Anecdotally, I gather that a significant swath of millennials and younger consume audiobooks, many as their primary (or even only) mode of accessing books. The ability to multitask while driving, getting housework done, or doing anything else seems to make audiobooks ideal for a generation that is constantly on the go. And as people get busier and true downtime to read seems to get ever scarcer, I would guess that audiobooks would continue to see growth as a Thing.

What research I can find seems to support that intuitive conclusion. And further, the fact that I all my previous work is published via Smashwords means that I definitely could do it on my own if I wanted to. So… why not?

The main challenge in producing an audiobook is that either: (a) I would have to pay a professional to do it — and even if I wanted to spend that money, I doubt that would ever be a net positive return on investment at least for my currently published work; or (b) I’d have to do it myself, which means a lot of time that I don’t have. Otherwise, I probably would have done it by now!

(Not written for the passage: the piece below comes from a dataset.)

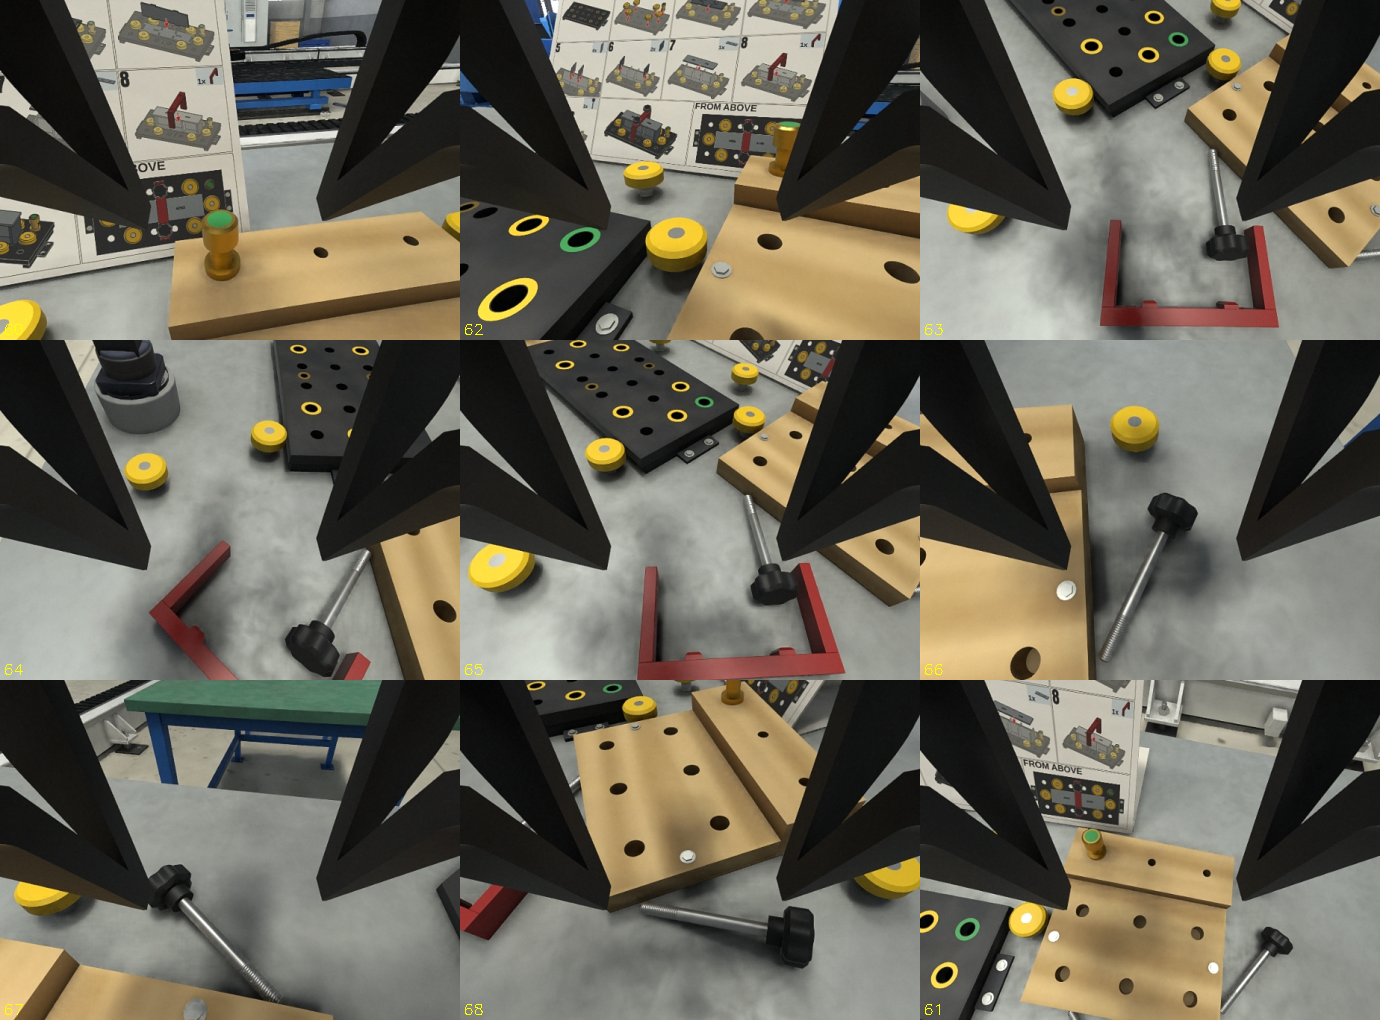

Still… maybe either approach wouldn’t be so bad for a short story. Perhaps I should pick one and try it out… Anyone have a vote as to which one?

The Story of Us

I recently listened to a great (really, they’re all great) episode of my favorite podcast, Throughline, called “A Story of Us?“. The conversation and interview with Tamim Ansary, author of The Invention of Yesterday, ranges across a variety of interesting topics, but the general takeaway is summarized in the episode description:

With a world seemingly more connected than ever and still volatile with a constant sense of fracturing identities, Tamim contends that our shared history is a story we must invent. And the future of our species depends on our ability to develop a story we can all see ourselves in.

I actually listened to the interview twice, re-parsing every phrase. I think it resonated with me so deeply because many of the topics Ansary touched on (and the philosophy with which he does so) mirror, to a great degree, what I love about history and what I try to put into worldbuilding. It also speaks directly to the heart of the fierce cultural and political divides that the country (and really, the world at large) are experiencing right now.

The idea of humanity trying to tell a unified story about itself is a central theme of my short story Anpo: The Dawn, which I published earlier this year with an original cover by Patricia Revolinksy. The story started with me asking myself the question, “Could humanity ever unify around anything besides an external threat?”. I don’t think I ever actually answered that question, but the story did come out as an exploration of that struggle at the individual and societal level.

I highly recommend a listen to this Throughline episode! (And, I suppose, my story as well… if you find parallels, please feel free to comment on this post or reach out.) I’ll probably also be trying to track down Ansary’s book to add to my nonfiction to-read list…

MarsCon 2022!

Cons are back! After two years of cancelled nerd conventions during the pandemic, it feels great to be looking forward to MarsCon this weekend up in Williamsburg. I’ve only been to this con once before, but I’m looking forward to getting more directly involved now that RavenCon has moved back up to Richmond, which is a little farther away.

I’ll be on a few panels for the first time in a long time:

  • Bring on the Bad Guys! – Friday 5pm, Room L
  • Short Stories – Saturday 1pm, Room 6
  • Making That Battle Real – Saturday 4:30p, Room L
  • Mythology, the Original Fantasy – Sunday noon, Room L
  • “Thou Shalt Fall Before My Mighty Sword!” (dialogue) – Sunday 1:30p, Room A

I’m also looking forward to sitting in on a few writing panels as an audience member and checking out the dealer’s room for delicious cheap used books and perhaps some new D&D accessories…

Hope to see new friends and old there this weekend.

#IWSG: The Circle Reforged

On the first Wednesday of every month, members of the Insecure Writer’s Support Group (open to anyone and full of great resources and information for writers) post their answers to a monthly prompt on their blogs.

Authors benefit from getting an insightful prompt for generating more blog content, and IWSG links all respondents, which is a way for writers to discover each other. Pretty neat!

February 2 question – Is there someone who supported or influenced you that perhaps isn’t around anymore? Anyone you miss?

My time in Boston (2012 – 2017) was the high point of my writing life so far. I sold my first, and then soon after it my second short story, both to anthologies at SFWA professional rates. In 2016, my debut (and thus far only) novel hit the digital shelves, and was reviewed well. I was heavily involved in multiple SciFi/Fantasy writing conventions, was taking classes at GrubStreet, had an active writing community on social media… and also had a fantastic writers critique circle (sometimes called a writers critique group, or simply a writers group).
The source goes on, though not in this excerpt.